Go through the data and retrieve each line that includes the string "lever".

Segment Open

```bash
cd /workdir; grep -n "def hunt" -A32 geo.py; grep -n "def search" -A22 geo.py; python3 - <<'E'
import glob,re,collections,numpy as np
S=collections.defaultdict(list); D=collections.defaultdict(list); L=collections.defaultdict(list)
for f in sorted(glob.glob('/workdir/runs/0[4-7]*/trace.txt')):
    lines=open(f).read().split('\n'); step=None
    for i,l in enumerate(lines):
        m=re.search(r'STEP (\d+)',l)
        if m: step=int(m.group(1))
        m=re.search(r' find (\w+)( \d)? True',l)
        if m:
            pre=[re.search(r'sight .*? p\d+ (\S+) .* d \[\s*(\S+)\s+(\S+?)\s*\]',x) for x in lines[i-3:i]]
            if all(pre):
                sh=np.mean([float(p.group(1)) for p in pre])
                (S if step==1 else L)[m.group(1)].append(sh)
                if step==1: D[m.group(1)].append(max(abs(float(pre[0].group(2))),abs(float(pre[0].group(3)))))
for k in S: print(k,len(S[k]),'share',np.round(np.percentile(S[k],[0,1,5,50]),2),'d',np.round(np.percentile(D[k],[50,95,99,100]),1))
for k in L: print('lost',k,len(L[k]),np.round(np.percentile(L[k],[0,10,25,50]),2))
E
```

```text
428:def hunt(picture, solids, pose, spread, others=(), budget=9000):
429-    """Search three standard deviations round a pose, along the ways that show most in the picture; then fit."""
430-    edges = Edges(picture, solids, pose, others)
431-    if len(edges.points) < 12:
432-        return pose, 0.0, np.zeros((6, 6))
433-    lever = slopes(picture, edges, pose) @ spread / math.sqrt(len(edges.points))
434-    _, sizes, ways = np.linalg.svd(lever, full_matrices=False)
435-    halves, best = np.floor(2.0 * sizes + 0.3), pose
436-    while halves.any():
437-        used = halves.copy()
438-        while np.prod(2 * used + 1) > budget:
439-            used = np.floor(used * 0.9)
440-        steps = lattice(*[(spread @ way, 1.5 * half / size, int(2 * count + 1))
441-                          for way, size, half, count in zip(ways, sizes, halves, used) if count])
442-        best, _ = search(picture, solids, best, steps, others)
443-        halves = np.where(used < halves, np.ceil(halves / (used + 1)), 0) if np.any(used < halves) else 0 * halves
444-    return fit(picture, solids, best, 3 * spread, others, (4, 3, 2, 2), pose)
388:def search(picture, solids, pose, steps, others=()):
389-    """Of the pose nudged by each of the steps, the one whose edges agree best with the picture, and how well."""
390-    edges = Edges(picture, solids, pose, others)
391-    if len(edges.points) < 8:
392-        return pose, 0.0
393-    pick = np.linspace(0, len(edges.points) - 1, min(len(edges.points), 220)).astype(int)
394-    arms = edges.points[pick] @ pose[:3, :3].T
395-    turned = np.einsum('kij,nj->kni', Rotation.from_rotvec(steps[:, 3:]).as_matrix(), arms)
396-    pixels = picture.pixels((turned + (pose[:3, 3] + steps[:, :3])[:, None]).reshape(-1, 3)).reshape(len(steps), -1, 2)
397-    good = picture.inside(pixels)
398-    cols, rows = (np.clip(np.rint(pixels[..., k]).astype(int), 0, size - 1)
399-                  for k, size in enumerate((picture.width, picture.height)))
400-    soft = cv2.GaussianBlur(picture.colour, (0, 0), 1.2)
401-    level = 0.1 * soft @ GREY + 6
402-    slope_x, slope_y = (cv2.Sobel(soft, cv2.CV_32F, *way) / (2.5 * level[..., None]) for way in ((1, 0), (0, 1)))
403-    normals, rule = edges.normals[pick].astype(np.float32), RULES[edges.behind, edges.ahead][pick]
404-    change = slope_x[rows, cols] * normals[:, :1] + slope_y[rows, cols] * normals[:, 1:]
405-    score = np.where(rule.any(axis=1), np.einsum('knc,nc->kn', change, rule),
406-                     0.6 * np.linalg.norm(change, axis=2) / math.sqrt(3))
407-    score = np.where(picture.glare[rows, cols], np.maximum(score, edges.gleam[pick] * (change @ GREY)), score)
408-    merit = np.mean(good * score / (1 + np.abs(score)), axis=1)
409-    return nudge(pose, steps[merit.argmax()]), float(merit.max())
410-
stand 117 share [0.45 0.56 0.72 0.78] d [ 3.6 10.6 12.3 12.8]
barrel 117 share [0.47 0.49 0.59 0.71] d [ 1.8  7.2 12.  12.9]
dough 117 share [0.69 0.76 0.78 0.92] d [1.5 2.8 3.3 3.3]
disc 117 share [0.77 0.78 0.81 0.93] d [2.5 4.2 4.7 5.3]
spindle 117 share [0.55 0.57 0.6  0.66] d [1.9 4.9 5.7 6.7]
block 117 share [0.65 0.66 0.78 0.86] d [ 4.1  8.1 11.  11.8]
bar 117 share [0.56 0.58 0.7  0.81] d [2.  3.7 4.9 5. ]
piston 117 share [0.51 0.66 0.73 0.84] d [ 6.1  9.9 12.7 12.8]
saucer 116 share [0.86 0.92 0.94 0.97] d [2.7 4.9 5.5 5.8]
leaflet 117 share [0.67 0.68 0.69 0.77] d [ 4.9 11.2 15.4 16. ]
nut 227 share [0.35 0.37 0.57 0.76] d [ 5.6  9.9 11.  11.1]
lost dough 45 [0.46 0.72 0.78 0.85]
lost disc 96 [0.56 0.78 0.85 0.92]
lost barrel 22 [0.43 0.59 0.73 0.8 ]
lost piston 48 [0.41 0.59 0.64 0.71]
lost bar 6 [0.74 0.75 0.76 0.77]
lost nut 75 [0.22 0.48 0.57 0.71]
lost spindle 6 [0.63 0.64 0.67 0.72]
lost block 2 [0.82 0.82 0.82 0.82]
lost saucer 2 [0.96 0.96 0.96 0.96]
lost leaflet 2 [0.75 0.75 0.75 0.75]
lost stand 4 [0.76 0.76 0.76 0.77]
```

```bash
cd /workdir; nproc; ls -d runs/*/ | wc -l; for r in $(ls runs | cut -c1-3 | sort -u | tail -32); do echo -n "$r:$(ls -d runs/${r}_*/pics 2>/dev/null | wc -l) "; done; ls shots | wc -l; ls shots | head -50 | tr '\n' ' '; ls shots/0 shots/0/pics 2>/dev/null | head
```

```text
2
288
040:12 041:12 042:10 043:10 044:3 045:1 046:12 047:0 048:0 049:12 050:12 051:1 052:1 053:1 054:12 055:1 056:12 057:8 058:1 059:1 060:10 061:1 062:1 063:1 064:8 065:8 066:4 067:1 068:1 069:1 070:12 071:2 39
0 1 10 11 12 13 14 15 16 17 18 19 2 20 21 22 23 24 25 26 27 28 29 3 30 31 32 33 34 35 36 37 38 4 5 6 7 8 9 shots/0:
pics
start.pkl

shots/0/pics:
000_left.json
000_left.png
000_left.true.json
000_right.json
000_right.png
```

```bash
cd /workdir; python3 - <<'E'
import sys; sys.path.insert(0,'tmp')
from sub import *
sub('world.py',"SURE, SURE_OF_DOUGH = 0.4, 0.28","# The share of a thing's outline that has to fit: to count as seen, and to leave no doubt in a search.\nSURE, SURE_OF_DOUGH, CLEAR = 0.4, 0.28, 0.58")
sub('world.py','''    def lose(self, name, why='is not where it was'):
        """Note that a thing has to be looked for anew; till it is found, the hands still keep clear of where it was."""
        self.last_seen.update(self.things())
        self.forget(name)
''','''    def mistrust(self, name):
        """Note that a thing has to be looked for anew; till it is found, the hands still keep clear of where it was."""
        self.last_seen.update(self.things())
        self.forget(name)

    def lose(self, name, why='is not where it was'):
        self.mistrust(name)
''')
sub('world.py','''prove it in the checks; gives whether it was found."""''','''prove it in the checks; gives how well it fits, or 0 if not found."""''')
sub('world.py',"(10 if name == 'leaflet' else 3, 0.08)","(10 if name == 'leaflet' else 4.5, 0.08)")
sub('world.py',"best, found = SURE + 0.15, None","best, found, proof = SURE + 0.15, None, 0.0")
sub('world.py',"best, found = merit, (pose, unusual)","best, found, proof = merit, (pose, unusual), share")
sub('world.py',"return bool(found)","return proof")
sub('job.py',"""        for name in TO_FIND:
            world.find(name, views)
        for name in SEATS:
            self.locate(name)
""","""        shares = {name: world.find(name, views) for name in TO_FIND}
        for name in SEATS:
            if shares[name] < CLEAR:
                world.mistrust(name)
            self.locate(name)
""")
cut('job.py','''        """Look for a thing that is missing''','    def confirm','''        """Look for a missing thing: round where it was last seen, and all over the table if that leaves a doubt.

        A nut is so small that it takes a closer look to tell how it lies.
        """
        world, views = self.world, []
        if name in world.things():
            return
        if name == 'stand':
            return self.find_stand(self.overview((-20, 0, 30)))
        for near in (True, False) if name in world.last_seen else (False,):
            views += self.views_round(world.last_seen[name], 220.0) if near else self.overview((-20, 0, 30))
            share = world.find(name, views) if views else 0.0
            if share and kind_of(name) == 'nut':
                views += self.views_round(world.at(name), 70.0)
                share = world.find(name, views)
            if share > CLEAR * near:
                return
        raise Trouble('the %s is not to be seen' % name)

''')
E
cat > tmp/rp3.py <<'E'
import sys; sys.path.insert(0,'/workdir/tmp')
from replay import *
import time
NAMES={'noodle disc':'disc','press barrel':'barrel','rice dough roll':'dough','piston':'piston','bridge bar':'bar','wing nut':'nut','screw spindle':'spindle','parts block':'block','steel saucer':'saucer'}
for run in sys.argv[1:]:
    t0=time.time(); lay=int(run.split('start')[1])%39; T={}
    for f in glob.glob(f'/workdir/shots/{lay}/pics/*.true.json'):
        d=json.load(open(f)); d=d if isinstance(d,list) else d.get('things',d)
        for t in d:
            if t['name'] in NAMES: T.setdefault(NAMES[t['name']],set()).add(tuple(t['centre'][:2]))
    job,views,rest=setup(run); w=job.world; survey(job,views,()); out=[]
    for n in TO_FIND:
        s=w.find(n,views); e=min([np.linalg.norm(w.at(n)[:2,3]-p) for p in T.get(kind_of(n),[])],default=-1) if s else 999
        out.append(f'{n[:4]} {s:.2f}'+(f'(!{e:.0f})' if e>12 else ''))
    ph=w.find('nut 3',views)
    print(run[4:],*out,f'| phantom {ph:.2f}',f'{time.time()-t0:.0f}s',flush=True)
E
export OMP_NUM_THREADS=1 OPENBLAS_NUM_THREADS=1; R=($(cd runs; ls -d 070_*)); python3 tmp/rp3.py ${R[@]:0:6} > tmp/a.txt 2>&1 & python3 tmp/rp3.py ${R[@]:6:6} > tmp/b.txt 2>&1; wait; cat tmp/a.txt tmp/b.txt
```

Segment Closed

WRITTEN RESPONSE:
433-    lever = slopes(picture, edges, pose) @ spread / math.sqrt(len(edges.points))
434-    _, sizes, ways = np.linalg.svd(lever, full_matrices=False)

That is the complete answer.